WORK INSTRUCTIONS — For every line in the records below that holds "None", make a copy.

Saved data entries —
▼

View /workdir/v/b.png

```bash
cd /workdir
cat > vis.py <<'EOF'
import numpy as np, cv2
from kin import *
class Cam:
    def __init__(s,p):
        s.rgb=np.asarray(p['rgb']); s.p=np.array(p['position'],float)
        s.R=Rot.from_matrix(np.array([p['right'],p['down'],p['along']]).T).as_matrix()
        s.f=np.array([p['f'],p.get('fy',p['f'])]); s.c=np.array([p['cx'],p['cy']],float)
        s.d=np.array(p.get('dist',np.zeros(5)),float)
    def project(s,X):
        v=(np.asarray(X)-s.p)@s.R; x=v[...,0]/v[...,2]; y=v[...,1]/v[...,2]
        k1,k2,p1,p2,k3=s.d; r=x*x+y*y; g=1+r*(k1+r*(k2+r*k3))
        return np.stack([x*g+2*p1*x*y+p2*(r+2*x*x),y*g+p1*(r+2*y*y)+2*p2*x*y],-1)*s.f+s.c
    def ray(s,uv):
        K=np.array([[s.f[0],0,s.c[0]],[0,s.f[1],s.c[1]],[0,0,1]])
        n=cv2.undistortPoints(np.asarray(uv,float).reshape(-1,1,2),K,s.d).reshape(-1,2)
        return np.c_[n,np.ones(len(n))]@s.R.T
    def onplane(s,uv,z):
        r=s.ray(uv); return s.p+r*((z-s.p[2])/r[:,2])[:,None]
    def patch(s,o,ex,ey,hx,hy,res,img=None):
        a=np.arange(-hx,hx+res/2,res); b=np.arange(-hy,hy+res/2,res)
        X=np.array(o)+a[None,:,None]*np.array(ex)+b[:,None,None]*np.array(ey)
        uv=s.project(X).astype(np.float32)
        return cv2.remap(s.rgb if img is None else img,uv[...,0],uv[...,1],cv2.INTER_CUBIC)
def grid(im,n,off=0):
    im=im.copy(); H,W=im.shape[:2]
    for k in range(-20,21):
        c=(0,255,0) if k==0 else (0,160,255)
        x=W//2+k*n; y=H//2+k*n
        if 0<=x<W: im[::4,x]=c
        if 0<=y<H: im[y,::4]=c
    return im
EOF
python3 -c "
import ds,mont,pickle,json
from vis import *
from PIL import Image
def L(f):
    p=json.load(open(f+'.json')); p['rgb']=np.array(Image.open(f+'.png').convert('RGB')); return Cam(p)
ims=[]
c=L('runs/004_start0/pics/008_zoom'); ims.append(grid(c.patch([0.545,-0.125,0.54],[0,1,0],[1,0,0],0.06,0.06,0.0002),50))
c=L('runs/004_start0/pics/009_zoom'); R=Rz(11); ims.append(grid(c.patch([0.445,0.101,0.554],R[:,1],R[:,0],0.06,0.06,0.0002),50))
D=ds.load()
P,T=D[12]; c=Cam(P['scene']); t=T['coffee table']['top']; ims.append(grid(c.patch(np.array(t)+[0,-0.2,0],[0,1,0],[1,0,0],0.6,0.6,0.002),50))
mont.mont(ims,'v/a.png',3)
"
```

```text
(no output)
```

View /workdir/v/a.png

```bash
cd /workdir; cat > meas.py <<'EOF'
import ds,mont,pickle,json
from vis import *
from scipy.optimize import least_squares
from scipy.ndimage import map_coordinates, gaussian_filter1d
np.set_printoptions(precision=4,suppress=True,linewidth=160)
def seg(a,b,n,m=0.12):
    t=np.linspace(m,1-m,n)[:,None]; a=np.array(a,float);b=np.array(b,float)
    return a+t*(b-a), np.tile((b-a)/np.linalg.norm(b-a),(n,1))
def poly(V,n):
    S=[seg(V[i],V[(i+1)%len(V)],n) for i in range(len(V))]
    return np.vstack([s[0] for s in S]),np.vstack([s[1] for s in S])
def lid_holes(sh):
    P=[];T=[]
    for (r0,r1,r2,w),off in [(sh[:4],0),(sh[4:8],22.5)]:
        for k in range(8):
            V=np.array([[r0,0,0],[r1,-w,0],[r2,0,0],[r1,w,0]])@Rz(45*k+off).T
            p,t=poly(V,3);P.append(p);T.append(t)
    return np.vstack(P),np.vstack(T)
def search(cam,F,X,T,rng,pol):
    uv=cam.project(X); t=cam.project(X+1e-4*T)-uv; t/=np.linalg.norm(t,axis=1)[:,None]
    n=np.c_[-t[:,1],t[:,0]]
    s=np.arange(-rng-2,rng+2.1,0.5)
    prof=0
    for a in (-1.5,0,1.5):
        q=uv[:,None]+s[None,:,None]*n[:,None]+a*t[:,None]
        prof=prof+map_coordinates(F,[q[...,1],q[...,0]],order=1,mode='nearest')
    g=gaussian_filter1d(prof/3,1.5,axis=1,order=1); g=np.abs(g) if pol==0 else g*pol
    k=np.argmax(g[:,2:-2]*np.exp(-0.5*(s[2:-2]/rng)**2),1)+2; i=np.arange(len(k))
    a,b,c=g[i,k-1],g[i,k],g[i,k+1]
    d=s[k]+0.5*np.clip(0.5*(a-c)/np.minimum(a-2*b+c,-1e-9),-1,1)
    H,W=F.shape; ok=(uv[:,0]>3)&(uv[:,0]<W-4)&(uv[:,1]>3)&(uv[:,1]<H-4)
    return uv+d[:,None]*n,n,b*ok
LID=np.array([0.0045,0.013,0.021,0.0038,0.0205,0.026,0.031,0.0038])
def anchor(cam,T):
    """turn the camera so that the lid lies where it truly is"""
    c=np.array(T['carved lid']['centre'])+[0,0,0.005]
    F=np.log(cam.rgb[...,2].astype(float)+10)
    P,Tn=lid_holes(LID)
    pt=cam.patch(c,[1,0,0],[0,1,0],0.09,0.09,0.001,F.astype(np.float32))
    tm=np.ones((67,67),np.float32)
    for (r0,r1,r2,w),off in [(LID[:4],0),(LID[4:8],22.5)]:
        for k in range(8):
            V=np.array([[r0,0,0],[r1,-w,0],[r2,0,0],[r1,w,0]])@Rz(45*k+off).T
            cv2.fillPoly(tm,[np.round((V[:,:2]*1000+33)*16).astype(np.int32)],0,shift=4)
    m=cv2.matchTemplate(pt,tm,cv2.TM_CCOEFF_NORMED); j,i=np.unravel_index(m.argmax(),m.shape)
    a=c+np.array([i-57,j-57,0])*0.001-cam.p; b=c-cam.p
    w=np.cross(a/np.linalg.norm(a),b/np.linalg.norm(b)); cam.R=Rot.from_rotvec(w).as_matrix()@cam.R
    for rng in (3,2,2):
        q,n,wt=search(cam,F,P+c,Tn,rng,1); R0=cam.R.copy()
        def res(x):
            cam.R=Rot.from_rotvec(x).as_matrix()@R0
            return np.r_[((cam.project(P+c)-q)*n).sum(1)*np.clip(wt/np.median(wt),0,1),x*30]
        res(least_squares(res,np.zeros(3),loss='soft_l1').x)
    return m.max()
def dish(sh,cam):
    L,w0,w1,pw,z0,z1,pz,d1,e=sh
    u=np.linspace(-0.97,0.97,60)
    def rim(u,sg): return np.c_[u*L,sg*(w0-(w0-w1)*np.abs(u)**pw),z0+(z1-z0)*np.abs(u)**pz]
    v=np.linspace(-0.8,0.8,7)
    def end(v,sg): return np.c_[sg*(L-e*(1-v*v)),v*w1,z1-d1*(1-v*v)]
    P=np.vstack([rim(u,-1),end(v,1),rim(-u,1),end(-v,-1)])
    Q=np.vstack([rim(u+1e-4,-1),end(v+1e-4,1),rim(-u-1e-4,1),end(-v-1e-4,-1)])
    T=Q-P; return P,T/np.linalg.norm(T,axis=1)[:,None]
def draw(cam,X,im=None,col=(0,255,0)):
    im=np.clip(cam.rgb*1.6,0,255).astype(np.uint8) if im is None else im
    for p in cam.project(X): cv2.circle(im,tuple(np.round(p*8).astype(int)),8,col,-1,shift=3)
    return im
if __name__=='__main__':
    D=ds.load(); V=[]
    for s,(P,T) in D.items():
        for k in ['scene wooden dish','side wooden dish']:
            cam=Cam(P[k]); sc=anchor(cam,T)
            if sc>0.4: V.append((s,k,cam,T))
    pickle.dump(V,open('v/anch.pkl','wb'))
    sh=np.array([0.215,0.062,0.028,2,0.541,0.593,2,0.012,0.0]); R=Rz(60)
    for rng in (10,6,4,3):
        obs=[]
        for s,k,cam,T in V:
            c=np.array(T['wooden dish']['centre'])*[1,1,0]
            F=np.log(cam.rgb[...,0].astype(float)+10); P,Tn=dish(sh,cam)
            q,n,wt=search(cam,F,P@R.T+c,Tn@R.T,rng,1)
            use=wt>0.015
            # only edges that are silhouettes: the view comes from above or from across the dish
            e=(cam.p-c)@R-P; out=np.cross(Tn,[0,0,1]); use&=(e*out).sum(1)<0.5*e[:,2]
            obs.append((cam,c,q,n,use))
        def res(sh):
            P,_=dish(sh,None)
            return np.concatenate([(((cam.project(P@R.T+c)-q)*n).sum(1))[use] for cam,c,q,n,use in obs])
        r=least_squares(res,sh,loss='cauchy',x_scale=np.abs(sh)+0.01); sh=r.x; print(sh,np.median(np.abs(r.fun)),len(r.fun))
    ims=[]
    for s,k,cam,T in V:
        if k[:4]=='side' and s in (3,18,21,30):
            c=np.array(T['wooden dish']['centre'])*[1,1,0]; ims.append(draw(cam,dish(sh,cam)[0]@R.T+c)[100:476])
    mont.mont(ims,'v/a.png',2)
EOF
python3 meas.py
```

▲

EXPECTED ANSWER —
        r=s.ray(uv); return s.p+r*((z-s.p[2])/r[:,2])[:,None]
    def patch(s,o,ex,ey,hx,hy,res,img=None):
        X=np.array(o)+a[None,:,None]*np.array(ex)+b[:,None,None]*np.array(ey)
        return cv2.remap(s.rgb if img is None else img,uv[...,0],uv[...,1],cv2.INTER_CUBIC)
    t=np.linspace(m,1-m,n)[:,None]; a=np.array(a,float);b=np.array(b,float)
    uv=cam.project(X); t=cam.project(X+1e-4*T)-uv; t/=np.linalg.norm(t,axis=1)[:,None]
        q=uv[:,None]+s[None,:,None]*n[:,None]+a*t[:,None]
    return uv+d[:,None]*n,n,b*ok
    T=Q-P; return P,T/np.linalg.norm(T,axis=1)[:,None]
def draw(cam,X,im=None,col=(0,255,0)):
    im=np.clip(cam.rgb*1.6,0,255).astype(np.uint8) if im is None else im
            P,_=dish(sh,None)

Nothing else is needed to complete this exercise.